Hay un tiempo físico, el de los relojes y los ciclos naturales, medibles y cuantificables, y hay un tiempo del alma, relacionado a la memoria, la atención y la espera. Newton fue el primero en hablar de dos tiempos diferentes, uno absoluto (verdadero y matemático) y otro relativo (la medida sensible pautada por el movimiento). En el medio, se me ocurre, está situada el alma, que se escapa del tiempo absoluto y uniforme para refugiarse en el movimiento, que opera en buena medida como un bálsamo o consuelo momentáneo y, por qué no, como la suprema distracción humana.
¿A quién no le ha pasado obtener cierta calma durante la marcha de un ómnibus, de un tren y hasta de un avión, por dar solo algunos ejemplos relacionados con la ley de acción reacción? Para Kant, que aparece en el horizonte filosófico a mediados del siglo XVIII (nació tres años después de la muerte de Newton), el tiempo es una intuición pura sin la cual no es posible la percepción de ningún fenómeno ni la construcción de ningún conocimiento. En su obra Ser y Tiempo, el filósofo alemán M. Heidegger habla del tiempo existencial, constitutivo del ser humano, vivenciado a través de la experiencia. Confieso que Heidegger, lejos de atenuar mis angustias más secretas, las agudizó, y sin embargo su filosofía posee un magnetismo singular, porque devela esas angustias y se atreve a analizarlas.

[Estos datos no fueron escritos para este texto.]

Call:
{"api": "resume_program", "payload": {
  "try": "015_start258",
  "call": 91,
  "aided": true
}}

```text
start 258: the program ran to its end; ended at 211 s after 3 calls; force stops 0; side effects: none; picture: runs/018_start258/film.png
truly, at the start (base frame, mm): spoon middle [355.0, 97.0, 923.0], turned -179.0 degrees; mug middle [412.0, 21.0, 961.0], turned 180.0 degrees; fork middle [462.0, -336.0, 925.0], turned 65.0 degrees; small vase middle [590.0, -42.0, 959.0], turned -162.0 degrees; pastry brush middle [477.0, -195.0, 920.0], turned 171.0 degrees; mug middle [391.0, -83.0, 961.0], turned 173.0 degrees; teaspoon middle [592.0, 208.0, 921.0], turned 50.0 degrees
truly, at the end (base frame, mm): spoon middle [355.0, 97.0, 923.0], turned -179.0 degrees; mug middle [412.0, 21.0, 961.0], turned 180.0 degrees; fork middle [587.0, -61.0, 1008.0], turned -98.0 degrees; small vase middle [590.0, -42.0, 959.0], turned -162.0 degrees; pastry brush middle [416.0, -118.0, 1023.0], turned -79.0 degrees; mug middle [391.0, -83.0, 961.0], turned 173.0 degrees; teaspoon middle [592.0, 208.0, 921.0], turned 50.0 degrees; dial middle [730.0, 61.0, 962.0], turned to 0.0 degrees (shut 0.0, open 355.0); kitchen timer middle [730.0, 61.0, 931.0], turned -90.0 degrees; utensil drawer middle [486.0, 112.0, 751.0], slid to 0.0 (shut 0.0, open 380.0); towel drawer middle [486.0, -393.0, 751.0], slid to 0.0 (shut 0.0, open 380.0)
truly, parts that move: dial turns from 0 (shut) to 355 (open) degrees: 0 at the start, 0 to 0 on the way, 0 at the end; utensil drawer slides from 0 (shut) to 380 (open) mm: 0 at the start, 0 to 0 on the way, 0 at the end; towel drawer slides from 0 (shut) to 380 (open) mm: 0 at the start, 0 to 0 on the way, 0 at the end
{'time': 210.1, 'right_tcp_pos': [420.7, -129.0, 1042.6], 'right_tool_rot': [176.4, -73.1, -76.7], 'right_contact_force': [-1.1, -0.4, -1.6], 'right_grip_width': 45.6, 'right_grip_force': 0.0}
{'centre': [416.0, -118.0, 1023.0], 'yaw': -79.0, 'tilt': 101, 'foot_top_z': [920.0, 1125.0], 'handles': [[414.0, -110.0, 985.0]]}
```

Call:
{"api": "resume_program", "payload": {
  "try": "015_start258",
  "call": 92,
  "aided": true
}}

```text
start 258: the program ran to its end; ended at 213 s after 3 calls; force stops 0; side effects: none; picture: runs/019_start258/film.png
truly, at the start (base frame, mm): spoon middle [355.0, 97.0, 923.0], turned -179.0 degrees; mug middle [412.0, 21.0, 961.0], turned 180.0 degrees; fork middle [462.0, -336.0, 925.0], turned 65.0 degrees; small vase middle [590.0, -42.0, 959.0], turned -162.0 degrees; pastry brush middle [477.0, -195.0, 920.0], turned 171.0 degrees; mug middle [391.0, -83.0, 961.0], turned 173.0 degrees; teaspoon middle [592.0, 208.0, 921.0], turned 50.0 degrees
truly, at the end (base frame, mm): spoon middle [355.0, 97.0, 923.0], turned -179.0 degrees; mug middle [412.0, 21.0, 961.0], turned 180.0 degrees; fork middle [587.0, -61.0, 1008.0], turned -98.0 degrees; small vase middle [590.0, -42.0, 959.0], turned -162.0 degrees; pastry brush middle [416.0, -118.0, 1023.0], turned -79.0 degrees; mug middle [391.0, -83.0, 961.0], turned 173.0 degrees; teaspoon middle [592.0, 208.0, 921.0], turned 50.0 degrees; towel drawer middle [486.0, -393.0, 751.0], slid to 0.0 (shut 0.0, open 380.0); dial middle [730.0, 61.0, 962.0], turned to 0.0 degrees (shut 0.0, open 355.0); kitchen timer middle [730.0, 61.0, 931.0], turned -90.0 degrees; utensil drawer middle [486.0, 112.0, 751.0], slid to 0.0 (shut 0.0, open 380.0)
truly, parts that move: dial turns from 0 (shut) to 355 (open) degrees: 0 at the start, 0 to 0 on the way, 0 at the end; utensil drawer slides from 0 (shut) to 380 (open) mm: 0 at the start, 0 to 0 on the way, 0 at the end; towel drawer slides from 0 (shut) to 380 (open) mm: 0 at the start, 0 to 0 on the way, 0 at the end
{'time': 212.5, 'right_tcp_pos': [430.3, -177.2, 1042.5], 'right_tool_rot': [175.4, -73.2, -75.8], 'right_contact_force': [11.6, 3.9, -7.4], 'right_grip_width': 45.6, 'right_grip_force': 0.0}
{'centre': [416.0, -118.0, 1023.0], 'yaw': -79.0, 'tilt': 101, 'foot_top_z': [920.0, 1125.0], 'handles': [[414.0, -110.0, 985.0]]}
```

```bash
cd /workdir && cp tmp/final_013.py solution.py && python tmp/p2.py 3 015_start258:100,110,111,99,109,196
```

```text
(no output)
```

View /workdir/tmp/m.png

Me gustaría saber qué dirían San Agustín, Tomás de Aquino, Newton, Kant y Heidegger sobre el confinamiento actual y sus implicaciones con el tiempo. En todo caso, imagino que Heidegger nos respondería que eso es asunto nuestro, y que nos compete enteramente, por aquello del horizonte de las posibilidades humanas, de la experiencia histórica, del ser-tirado-ahí-en-el-mundo (el Dasein), y un largo etcétera. O sea, nos indicaría dos posibilidades básicas: o enfrentamos la cuestión como podamos, o nos embromamos. En cualquier caso estaremos haciendo uso de nuestra cuota parte de existencia y de posibilidades como existentes, las cuales, dicho sea de paso, se estrechan día a día.
A Heidegger lo obsesiona el tema de la muerte, y a nosotros también. Prueba de ello es este “presente” en el que estamos sumidos; este ahora del que no podemos salir, compuesto de sucesivas capas tectónicas de incertidumbre y de desesperación, en el que volvemos una y otra vez al punto de partida, como si un dios perverso nos hubiera arrojado al túnel de Alicia en el País de las Maravillas, o al castillo de Franz Kafka. Por eso, porque el día después no quiere llegar nunca; porque en aislamiento o sin aislamiento, la ansiedad nos devora y la rutina inesperada nos aniquila; por eso, porque hay quienes siguen cobrando sus salarios, jubilaciones, pensiones y rentas, y hay quienes no cobran nada, y salen a lanzar veladas amenazas a los transeúntes; por eso, porque a cada quien le toca su calvario, su obsesión o su puntual vacío, me parece que este es un buen momento para asomarnos a la filosofía. No para encontrar recetas o fórmulas mágicas, ni para dejarnos vencer por las primeras páginas, sino para tomar esa filosofía, como si se tratara de un montón de barro, y construir con ella soluciones propias, adaptadas a la situación de cada uno. O para construir nuevos dilemas. O incertidumbres insospechadas. En cualquier caso, tiempo es lo que sobra.